Taking the Plunge.....Again

Danya (imported)
Articles: 0
Posts: 1971
Joined: Tue Mar 06, 2007 7:28 pm

Posting Rank

Re: Taking the Plunge.....Again

Post by Danya (imported) »

....
plix (imported) wrote: Fri Jan 07, 2011 7:37 am Gone are the days when I believed hormones don't affect me mentally/emotionally. The bad moods have been unpleasant, but the good moods have been great! There have been many times where I have felt simply ecstatic about life. I am hoping to increase these moods by switching to a stable dose of E.

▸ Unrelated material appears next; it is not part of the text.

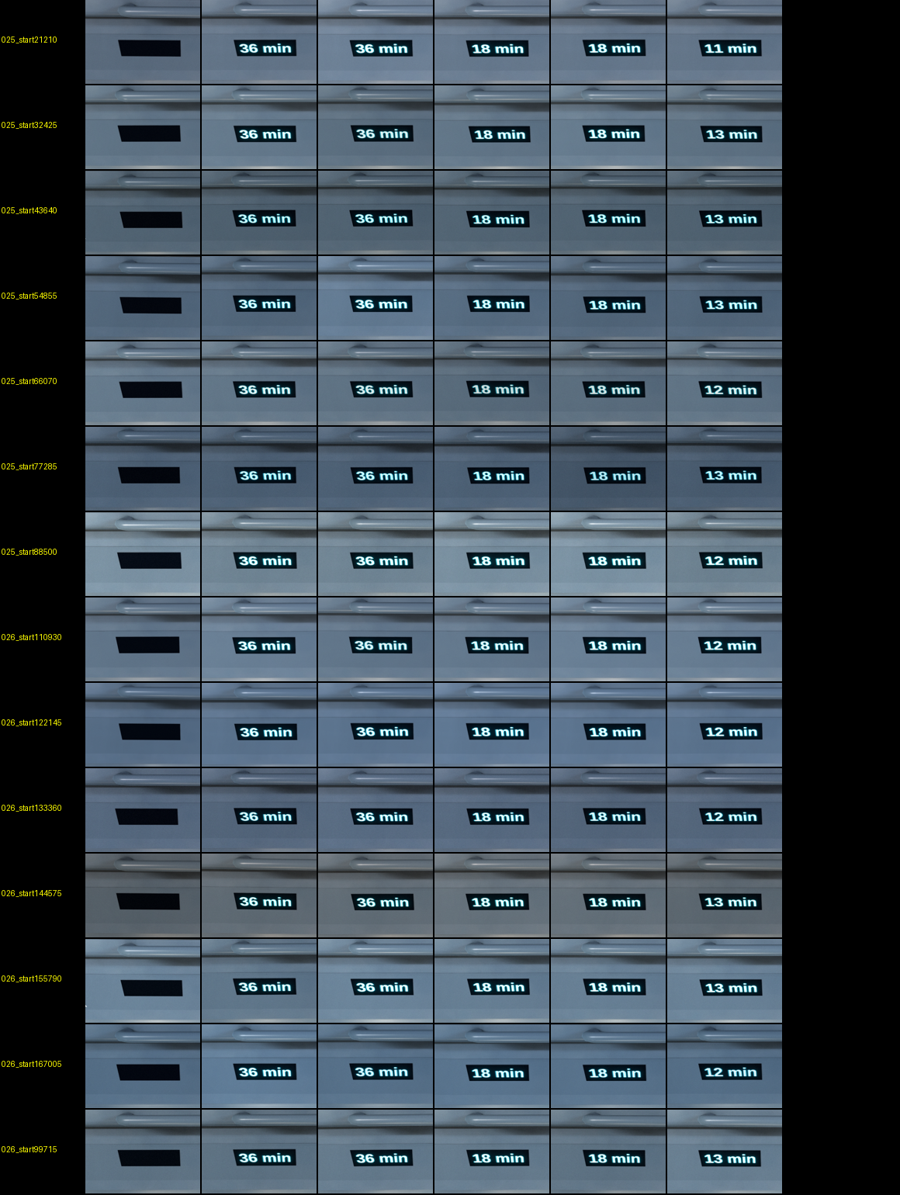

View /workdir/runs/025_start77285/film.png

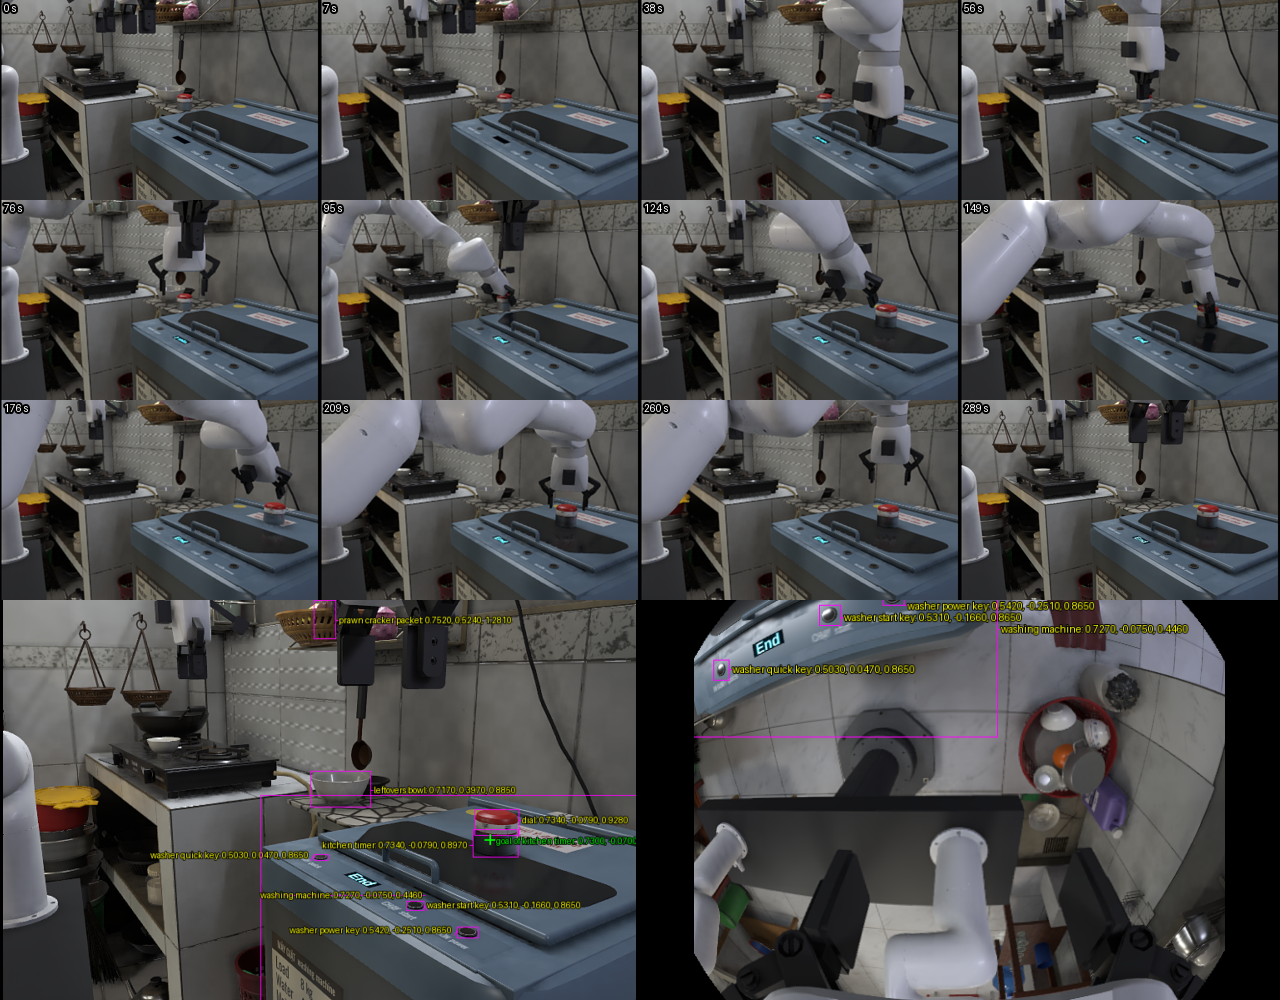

I recall things you wrote here, and directly to me, when you first tried E. Then you stopped E and I was stunned by the difference that made in your writing style. At that time, I told someone here that I missed the 'you' on E. :) In an earlier post on this thread, you wrote something like you were not certain if you were trying to write in a more feminine style back then. You are a very good writer, but I did not think you could pull that off.
plix (imported)
Articles: 0
Posts: 888
Joined: Sat Jul 09, 2005 8:43 pm

Posting Rank

Re: Taking the Plunge.....Again

Post by plix (imported) »

My moodiness has been especially intense lately. The ecstatic moods I mentioned in my previous post rarely make an appearance these days. Depressive episodes have become more intense and last longer.

I am wondering if perhaps I reduced the E dose too much. I am taking 2 mg daily, which based on previous lab work should place my levels around 75 pg/ml. This would be near the trough of a woman's cycle.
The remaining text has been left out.